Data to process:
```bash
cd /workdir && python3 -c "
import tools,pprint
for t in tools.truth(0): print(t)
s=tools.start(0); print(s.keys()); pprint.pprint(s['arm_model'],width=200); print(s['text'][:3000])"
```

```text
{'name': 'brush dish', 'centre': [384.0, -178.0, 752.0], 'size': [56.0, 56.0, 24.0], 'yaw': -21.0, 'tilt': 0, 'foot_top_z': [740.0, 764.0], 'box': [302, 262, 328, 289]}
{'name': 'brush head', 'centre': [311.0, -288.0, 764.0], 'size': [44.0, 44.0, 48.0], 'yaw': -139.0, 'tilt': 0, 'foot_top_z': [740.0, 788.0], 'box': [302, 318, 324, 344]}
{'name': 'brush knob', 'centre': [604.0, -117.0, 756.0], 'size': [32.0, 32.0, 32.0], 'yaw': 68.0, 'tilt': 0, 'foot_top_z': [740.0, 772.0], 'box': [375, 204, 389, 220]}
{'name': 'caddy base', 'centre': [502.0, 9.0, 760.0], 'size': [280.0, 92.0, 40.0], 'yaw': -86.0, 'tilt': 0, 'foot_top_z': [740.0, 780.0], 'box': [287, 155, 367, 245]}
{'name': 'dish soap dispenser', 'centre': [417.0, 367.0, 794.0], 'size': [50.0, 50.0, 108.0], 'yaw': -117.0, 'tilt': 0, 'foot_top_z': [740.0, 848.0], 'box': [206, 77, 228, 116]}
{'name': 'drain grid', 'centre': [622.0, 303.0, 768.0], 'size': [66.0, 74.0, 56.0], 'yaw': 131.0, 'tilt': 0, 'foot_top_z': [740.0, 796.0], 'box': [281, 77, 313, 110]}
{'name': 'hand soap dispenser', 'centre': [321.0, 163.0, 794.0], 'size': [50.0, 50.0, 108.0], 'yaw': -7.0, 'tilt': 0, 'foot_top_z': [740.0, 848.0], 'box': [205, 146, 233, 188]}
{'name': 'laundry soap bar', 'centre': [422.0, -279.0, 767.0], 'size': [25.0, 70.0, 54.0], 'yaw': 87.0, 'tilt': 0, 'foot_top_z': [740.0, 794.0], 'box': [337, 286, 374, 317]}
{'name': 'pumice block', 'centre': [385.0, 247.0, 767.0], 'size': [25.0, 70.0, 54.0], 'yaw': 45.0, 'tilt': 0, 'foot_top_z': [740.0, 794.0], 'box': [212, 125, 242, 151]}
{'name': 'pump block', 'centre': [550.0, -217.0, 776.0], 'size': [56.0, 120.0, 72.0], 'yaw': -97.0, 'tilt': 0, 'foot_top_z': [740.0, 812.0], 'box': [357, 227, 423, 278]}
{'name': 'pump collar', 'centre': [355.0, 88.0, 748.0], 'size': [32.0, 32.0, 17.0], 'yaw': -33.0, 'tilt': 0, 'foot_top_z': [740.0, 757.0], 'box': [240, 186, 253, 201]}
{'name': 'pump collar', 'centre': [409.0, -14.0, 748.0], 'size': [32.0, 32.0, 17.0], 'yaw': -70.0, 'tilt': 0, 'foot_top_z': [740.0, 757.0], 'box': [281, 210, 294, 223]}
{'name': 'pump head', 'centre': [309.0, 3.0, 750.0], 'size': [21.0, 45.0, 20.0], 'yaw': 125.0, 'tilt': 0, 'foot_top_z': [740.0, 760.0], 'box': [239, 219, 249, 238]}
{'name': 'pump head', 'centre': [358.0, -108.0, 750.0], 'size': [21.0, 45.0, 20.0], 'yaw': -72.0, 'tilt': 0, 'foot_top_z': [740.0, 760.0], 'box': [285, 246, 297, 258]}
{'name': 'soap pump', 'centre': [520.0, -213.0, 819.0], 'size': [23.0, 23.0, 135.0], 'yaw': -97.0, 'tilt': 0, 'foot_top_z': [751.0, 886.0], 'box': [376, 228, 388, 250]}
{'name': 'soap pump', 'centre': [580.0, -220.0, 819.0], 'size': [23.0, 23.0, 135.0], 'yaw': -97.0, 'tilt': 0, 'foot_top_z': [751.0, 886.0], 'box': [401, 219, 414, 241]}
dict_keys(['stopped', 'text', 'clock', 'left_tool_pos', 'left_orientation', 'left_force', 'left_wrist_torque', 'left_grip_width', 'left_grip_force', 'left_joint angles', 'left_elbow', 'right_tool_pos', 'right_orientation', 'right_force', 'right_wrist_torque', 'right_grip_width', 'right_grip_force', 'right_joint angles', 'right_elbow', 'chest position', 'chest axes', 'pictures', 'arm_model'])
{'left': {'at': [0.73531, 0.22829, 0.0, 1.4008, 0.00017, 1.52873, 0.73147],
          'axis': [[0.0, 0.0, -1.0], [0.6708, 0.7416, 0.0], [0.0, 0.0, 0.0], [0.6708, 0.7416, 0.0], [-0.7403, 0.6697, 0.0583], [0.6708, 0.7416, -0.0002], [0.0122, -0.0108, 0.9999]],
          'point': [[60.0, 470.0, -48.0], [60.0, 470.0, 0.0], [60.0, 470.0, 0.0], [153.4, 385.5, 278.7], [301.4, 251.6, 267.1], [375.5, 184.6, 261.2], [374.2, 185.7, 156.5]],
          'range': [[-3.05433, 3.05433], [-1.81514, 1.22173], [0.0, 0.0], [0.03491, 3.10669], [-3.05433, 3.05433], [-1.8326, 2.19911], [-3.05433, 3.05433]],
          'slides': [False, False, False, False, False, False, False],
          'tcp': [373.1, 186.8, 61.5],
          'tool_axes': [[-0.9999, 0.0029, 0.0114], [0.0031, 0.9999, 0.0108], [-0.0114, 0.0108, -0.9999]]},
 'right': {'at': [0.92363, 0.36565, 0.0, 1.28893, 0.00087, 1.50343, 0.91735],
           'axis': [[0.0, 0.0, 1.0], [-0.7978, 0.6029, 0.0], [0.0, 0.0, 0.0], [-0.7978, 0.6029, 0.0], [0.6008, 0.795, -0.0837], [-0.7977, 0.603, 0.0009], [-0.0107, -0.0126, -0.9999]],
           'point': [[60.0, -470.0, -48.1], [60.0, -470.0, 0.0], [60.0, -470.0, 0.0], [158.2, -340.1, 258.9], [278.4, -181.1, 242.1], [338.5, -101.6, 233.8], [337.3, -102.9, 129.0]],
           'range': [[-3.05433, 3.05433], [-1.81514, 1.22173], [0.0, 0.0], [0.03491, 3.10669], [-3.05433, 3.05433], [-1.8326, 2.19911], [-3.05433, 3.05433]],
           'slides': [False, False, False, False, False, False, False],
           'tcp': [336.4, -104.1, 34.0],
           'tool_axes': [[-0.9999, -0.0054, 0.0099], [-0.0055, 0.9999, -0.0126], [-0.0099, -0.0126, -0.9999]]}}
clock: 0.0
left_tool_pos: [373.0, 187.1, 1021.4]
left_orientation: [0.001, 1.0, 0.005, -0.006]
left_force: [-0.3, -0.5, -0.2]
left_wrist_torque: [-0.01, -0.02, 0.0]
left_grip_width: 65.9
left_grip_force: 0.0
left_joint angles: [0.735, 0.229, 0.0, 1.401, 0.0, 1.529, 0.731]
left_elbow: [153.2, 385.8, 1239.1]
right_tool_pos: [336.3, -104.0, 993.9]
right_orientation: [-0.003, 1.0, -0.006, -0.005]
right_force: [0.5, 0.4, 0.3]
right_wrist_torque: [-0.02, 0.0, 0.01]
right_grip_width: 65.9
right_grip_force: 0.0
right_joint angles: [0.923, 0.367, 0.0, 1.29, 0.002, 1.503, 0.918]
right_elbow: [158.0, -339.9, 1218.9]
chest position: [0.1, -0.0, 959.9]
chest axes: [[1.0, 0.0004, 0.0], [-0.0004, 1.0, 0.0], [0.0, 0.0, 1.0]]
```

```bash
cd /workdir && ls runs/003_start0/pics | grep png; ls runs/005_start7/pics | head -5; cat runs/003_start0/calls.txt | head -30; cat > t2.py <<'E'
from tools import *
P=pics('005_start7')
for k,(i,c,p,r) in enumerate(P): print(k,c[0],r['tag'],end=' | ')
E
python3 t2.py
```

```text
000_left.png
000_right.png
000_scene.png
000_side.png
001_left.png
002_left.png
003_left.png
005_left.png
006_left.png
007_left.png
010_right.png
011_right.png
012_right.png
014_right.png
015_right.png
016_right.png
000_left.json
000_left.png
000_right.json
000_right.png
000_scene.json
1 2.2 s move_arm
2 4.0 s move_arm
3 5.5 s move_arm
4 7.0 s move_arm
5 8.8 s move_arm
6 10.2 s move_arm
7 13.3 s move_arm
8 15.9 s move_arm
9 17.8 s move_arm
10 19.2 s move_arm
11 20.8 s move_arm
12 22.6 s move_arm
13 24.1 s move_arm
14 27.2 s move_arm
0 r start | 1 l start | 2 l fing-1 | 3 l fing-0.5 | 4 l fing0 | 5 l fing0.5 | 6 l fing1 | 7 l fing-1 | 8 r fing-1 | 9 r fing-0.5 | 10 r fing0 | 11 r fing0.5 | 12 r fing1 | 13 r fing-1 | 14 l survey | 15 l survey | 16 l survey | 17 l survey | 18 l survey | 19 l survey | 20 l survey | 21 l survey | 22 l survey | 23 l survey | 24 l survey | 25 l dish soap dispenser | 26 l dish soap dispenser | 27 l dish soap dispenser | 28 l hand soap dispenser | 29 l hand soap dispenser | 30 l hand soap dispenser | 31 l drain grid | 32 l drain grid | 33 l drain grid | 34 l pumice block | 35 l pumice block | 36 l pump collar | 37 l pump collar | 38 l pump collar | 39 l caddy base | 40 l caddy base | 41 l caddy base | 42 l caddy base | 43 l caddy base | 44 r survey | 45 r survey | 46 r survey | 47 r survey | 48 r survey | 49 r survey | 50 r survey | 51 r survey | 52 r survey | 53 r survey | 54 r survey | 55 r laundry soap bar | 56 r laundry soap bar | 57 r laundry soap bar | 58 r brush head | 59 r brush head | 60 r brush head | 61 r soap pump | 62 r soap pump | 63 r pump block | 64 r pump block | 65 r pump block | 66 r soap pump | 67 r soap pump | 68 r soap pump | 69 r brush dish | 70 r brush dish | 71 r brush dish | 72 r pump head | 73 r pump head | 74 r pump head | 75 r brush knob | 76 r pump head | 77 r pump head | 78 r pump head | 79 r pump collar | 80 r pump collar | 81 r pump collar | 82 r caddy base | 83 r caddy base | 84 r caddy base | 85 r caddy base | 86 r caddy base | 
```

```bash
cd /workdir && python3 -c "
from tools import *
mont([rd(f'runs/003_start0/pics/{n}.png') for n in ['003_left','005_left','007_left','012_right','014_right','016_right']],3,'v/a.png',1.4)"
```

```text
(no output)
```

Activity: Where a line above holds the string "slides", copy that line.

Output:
          'slides': [False, False, False, False, False, False, False],
           'slides': [False, False, False, False, False, False, False],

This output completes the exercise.